The Death of the Old Year
Full knee-deep lies the winter snow,
And the winter winds are wearily sighing:
Toll ye the church bell sad and slow,
And tread softly and speak low,
For the old year lies a-dying.
Old year you must not die;
You came to us so readily,
You lived with us so steadily,
Old year, you shall not die.
He lieth still: he doth not move:
He will not see the dawn of day.
He hath no other life above.
He gave me a friend and a true truelove
And the New-year will take ’em away.
Old year you must not go;
So long you have been with us,
Such joy as you have seen with us,
Old year, you shall not go.
He froth’d his bumpers to the brim;
A jollier year we shall not see.
But tho’ his eyes are waxing dim,
And tho’ his foes speak ill of him,
He was a friend to me.
Old year, you shall not die;
We did so laugh and cry with you,
I’ve half a mind to die with you,
Old year, if you must die.
He was full of joke and jest,
But all his merry quips are o’er.
To see him die across the waste
His son and heir doth ride post-haste,
But he’ll be dead before.
Every one for his own.
The night is starry and cold, my friend,
And the New-year blithe and bold, my friend,
Comes up to take his own.
How hard he breathes! over the snow
I heard just now the crowing cock.
The shadows flicker to and fro:
The cricket chirps: the light burns low:
’Tis nearly twelve o’clock.
Shake hands, before you die.
Old year, we’ll dearly rue for you:
What is it we can do for you?
Speak out before you die.
His face is growing sharp and thin.
Alack! our friend is gone,
Close up his eyes: tie up his chin:
Step from the corpse, and let him in
That standeth there alone,
And waiteth at the door.
There’s a new foot on the floor, my friend,
And a new face at the door, my friend,
A new face at the door.
This poem is in the public domain.
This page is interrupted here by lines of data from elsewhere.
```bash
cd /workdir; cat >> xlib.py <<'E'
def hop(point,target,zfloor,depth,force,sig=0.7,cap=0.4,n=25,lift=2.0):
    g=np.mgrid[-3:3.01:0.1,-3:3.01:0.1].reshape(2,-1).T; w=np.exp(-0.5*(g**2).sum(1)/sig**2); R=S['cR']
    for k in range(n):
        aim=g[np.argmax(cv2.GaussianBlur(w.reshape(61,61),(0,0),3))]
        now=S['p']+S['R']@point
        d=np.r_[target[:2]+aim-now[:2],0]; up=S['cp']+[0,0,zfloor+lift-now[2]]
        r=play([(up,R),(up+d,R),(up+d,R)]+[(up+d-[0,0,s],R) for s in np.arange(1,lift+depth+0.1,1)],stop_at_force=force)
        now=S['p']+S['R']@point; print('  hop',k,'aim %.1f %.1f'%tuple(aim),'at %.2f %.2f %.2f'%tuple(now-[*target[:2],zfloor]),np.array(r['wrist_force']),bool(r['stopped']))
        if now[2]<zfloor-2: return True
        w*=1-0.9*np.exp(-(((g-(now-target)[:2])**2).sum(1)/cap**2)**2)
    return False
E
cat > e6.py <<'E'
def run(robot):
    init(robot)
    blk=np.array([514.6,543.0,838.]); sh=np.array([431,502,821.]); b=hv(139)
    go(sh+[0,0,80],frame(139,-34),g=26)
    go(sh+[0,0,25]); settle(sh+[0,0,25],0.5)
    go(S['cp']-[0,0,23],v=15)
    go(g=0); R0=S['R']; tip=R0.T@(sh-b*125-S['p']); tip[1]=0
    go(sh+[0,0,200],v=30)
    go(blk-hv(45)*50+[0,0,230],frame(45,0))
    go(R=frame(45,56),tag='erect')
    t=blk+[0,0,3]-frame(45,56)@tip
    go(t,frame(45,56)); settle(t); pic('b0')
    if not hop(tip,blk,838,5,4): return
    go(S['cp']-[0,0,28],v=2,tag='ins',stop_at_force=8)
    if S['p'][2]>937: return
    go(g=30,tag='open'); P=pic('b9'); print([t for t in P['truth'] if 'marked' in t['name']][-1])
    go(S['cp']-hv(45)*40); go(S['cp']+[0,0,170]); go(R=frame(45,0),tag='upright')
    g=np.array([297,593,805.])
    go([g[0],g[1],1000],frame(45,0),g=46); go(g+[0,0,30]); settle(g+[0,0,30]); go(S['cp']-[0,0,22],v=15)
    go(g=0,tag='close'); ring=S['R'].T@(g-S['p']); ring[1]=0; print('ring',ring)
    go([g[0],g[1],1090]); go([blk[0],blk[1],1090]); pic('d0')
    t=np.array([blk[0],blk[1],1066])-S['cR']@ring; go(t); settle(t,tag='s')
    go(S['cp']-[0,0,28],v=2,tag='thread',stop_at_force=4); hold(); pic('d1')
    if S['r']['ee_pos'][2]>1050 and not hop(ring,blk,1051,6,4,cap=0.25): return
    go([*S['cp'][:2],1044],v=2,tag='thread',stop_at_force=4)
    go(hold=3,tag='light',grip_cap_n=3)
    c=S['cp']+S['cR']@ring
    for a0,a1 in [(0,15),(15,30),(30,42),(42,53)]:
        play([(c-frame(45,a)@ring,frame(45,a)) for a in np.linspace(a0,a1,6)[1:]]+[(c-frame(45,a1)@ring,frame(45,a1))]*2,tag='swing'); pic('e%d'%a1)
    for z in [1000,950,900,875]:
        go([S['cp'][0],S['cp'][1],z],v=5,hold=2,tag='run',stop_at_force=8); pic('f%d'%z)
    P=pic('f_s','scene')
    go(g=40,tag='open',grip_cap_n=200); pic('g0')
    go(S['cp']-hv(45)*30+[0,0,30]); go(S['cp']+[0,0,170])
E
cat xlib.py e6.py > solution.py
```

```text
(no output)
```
Published in Poem-a-Day on December 31, 2022, by the Academy of American Poets
“The Death of the Old Year” was first published in Alfred, Lord Tennyson’s second collection, titled Poems (Edward Moxon, 1833). “The Death of the Old Year,” considered by some to be a spiritual predecessor to section CVI of Tennyson’s “In Memoriam A. H. H.,” was popular among many of Tennyson’s contemporaries, including Ralph Waldo Emerson, who recorded in his private journal that the poem was his favorite from the collection. The poem’s popularity was even such that it led to accusations of plagiarism against similar poems: Edgar Allan Poe, in a trenchant review of Henry Wadsworth Longfellow’s collection Voices of the Night (John Owen, 1839), published in Burton’s Gentleman’s Magazine vol. 6, no. 102 (February, 1840), wrote that Longfellow’s poem “Midnight Mass for the Dying Year” was an act of plagiarism “too palpable to be mistaken; and which belongs to the most barbarous class of literary robbery; that class in which, while the words of the wronged author are avoided, his most intangible, and therefore his least defensible and least reclaimable property, is purloined.” As John Olin Eidson, former professor of American literature and president of Georgia Southern College, reports in Tennyson in America: His Reputation and Influence from 1827 to 1858 (The University of Georgia Press, 1943), “When Longfellow heard of the accusation, he wrote, ‘I did not even know that he [Tennyson] had written a piece on this subject.’ Longfellow, however, had owned in 1837 a copy of Tennyson’s 1833 volume containing the poem.”